A section of the metal sheeting is folded up to conceal a sunken meeting room, which can be glimpsed through a window.


A set of wooden steps lead down to the space behind the screen, where bookshelves are formed under the platform and a table has a matching metal surface.



Towards the back, a glazed partition between the platform and a ceiling beam separates the showroom from an office space. The platform continues past the glass and through a wooden door, forming a table surrounded by sunken seats. The glazing is echoed on the street-facing facade, where the platform sits up against the glass and stones are scattered underneath.
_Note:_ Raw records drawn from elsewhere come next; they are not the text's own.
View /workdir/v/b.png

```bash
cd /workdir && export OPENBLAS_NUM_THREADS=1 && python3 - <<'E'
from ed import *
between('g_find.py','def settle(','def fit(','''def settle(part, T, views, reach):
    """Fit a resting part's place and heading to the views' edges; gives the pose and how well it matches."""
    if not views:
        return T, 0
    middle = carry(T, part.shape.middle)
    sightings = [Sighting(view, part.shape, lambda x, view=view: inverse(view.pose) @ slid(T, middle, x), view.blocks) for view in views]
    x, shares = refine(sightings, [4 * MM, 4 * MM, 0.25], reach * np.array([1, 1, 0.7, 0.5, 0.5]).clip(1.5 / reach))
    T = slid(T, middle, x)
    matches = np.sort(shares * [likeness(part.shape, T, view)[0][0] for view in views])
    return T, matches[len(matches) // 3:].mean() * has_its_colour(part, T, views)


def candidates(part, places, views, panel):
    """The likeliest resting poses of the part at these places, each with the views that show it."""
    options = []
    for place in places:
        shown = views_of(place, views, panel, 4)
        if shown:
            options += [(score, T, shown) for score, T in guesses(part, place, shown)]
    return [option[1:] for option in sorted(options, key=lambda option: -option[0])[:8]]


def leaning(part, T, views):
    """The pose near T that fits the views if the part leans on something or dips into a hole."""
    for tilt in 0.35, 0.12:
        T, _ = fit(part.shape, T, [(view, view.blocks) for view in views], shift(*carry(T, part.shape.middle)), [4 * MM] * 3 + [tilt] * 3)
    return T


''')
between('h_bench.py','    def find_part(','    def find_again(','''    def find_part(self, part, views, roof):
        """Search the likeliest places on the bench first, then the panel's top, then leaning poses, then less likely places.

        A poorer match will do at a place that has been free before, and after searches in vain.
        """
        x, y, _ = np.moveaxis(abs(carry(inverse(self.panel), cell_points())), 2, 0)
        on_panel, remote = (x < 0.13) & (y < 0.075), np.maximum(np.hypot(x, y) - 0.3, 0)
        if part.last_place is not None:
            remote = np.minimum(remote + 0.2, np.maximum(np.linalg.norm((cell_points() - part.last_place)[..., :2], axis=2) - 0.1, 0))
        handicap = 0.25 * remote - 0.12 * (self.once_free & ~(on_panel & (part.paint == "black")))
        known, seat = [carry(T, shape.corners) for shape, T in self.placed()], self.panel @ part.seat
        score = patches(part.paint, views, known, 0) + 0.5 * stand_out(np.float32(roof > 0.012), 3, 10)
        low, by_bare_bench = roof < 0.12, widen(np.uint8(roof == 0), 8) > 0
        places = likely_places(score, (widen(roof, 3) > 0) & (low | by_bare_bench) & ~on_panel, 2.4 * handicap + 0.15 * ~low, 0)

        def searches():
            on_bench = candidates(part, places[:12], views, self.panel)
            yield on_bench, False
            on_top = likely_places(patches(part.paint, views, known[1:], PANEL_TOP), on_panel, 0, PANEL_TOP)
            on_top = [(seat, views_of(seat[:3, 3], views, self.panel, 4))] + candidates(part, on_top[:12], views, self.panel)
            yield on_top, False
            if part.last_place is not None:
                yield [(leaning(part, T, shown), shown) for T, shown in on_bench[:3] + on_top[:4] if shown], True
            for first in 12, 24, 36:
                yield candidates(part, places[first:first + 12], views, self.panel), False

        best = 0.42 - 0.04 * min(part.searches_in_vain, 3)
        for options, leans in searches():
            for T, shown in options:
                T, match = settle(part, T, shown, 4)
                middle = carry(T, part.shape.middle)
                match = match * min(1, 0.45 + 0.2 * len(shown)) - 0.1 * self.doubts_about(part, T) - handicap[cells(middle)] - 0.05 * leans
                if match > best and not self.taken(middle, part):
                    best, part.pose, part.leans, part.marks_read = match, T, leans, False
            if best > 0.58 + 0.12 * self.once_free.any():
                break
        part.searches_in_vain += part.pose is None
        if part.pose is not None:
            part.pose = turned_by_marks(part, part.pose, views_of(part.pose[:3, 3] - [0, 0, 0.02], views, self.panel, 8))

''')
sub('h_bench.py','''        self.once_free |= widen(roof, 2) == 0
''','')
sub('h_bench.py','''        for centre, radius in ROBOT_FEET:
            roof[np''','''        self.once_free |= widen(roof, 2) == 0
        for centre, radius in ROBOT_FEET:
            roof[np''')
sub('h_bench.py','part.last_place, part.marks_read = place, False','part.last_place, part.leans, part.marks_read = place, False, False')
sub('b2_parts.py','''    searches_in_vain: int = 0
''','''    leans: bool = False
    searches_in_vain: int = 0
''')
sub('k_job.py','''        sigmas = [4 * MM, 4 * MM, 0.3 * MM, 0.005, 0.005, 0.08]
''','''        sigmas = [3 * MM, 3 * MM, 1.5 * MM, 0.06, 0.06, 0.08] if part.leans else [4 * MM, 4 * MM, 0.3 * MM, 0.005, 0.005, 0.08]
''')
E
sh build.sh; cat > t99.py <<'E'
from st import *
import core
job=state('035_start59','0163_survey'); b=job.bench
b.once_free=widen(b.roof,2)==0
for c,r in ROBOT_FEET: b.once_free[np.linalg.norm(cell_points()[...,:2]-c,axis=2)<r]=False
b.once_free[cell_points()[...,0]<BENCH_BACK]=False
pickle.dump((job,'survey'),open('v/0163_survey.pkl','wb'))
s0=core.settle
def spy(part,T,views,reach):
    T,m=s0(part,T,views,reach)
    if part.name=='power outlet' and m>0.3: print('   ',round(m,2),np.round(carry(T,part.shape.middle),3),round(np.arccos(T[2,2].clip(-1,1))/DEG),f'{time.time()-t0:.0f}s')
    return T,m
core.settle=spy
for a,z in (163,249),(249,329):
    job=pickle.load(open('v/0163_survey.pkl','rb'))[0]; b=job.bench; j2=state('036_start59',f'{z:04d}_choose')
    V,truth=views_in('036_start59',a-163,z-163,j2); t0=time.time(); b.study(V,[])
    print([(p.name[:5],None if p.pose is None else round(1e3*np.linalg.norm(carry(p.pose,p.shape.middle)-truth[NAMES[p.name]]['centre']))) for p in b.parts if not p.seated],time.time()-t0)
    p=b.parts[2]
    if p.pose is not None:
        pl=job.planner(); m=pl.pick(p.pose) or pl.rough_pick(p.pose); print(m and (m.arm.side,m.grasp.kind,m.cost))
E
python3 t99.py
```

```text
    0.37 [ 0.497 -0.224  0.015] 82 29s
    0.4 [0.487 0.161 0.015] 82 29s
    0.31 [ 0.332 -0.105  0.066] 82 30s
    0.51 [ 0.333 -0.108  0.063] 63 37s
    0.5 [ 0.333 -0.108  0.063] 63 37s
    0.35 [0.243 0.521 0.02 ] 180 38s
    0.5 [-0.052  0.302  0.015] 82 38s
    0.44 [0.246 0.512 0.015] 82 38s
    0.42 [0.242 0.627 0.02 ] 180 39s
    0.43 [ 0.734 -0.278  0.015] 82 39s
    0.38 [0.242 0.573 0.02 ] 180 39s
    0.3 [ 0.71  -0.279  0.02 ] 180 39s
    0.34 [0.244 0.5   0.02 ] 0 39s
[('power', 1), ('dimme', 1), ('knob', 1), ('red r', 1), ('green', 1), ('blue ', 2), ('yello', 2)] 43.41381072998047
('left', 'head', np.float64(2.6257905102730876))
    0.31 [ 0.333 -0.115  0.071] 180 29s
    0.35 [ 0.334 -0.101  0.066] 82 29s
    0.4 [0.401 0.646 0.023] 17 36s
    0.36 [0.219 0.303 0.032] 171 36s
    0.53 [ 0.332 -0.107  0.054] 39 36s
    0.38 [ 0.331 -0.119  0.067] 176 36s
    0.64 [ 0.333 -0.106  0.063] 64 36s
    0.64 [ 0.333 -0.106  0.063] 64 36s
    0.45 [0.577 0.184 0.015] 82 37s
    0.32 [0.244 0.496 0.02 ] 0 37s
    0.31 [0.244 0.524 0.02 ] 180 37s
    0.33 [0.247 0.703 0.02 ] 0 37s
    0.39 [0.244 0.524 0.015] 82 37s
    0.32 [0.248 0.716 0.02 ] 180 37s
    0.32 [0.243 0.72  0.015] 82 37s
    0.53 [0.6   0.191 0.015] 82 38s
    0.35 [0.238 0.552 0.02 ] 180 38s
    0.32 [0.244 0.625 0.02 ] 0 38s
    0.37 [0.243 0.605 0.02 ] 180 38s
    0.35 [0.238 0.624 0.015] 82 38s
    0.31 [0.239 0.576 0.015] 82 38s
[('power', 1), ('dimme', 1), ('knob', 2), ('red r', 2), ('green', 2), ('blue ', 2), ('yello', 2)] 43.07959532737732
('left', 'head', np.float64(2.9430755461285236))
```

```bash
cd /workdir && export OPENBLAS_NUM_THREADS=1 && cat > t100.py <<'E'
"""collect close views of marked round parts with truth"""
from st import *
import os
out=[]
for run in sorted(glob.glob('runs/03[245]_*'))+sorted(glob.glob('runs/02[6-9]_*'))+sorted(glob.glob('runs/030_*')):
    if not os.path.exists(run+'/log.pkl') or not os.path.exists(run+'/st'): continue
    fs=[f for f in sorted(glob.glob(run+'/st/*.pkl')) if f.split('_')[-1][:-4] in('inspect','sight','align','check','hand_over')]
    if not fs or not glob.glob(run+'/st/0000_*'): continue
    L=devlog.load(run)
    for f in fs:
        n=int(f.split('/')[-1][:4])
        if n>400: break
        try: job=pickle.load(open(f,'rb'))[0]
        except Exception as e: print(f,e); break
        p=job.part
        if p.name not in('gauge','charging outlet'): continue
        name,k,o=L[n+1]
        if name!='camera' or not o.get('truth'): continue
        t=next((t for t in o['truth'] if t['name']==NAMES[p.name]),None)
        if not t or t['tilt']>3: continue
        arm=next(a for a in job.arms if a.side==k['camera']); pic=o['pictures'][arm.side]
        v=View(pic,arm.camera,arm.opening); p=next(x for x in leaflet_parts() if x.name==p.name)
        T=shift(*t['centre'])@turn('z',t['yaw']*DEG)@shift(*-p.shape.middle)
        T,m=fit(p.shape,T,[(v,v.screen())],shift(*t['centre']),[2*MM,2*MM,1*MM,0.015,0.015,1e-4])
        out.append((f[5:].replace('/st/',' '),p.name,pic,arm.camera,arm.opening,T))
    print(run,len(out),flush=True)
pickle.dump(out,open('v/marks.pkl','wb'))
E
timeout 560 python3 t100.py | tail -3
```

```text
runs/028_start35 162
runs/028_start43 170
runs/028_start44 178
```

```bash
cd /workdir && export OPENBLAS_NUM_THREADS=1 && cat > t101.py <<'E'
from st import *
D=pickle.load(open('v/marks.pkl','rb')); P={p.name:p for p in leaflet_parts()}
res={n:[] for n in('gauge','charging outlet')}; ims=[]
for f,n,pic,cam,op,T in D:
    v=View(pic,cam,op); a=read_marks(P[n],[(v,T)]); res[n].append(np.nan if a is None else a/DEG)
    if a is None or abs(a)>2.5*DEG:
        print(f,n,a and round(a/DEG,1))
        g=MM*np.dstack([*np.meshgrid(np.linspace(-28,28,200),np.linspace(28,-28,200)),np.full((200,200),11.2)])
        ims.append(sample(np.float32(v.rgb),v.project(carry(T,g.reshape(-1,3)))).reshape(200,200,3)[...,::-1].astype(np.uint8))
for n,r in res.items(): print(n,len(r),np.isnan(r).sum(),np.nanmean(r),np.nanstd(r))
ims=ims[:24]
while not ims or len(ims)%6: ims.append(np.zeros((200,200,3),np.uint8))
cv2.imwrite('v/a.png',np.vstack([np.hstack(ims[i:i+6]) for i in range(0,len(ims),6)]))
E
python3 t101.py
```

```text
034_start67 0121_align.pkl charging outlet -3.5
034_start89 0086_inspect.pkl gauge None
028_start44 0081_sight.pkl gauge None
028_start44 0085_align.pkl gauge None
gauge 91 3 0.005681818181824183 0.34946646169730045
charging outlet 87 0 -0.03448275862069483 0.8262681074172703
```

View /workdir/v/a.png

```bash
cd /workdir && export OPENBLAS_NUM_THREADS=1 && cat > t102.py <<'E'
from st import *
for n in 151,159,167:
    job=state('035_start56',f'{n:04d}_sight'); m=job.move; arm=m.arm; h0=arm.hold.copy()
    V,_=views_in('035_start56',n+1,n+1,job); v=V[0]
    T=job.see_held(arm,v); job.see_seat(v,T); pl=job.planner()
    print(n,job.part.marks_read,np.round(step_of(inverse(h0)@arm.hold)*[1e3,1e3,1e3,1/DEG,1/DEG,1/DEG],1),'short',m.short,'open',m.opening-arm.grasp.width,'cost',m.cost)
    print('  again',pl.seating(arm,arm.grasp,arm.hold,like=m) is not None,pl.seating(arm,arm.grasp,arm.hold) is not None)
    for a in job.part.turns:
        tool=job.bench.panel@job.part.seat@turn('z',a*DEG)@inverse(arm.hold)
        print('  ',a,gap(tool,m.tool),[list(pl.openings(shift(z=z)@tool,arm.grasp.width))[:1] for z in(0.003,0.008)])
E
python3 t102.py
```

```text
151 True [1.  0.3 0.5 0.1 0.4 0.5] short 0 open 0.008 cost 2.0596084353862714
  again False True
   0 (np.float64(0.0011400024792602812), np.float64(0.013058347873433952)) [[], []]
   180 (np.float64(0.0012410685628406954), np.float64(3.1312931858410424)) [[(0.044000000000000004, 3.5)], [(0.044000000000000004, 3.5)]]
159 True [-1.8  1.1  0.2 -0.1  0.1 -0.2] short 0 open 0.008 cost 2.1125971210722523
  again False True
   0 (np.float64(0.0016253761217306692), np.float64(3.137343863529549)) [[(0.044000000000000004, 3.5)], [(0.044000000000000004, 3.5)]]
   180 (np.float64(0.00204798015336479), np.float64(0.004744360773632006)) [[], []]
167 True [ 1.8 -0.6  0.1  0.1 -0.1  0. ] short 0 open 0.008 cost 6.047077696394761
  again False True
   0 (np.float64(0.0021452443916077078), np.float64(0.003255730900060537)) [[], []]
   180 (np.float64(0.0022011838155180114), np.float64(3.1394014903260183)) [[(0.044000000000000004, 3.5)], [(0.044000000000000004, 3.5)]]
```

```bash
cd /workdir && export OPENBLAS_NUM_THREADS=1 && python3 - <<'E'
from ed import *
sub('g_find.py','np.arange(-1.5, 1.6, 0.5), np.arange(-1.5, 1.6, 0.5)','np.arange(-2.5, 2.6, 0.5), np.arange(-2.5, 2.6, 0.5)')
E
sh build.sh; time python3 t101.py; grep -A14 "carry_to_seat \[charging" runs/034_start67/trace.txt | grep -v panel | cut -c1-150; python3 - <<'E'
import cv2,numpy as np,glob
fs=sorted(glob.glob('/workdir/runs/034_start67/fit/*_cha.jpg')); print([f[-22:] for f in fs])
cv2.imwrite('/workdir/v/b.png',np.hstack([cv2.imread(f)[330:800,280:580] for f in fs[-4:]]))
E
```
Mirrors line the wall on one side of the room to make the space appear bigger. Another angled mirror at the back of the office hides a storage area, while the rest of the walls, structural elements and ductwork are painted white.


Darkroom, London



Italian architecture firm Superstudio's boutique Darkroom utilises a distinctive geometric design, reminiscent of the De Stijl movement and grid patterns used in 1960’s and 70’s , to inform its latest collection of products and in-store installations.


A neon window display, by set designer Anna Lomax, and a chromatographic series of paintings by artist Marcus James attract visitors to the shop in central London.


The installations were created to complement the store's new Off The Grid range of products and accessories based on work by Superstudio – a radical architecture studio that championed the motifs in the 1960s and 1970s.



Geometric jewellery by London designer Henriette Lofstrom accompanies the larger furniture pieces and fashion accessories.


Darkroom is located at 52 Lamb's Conduit Street, London, WC1N 3LL. The collection was launched during this year's London Design Festival, which took place throughout Britain’s capital last week.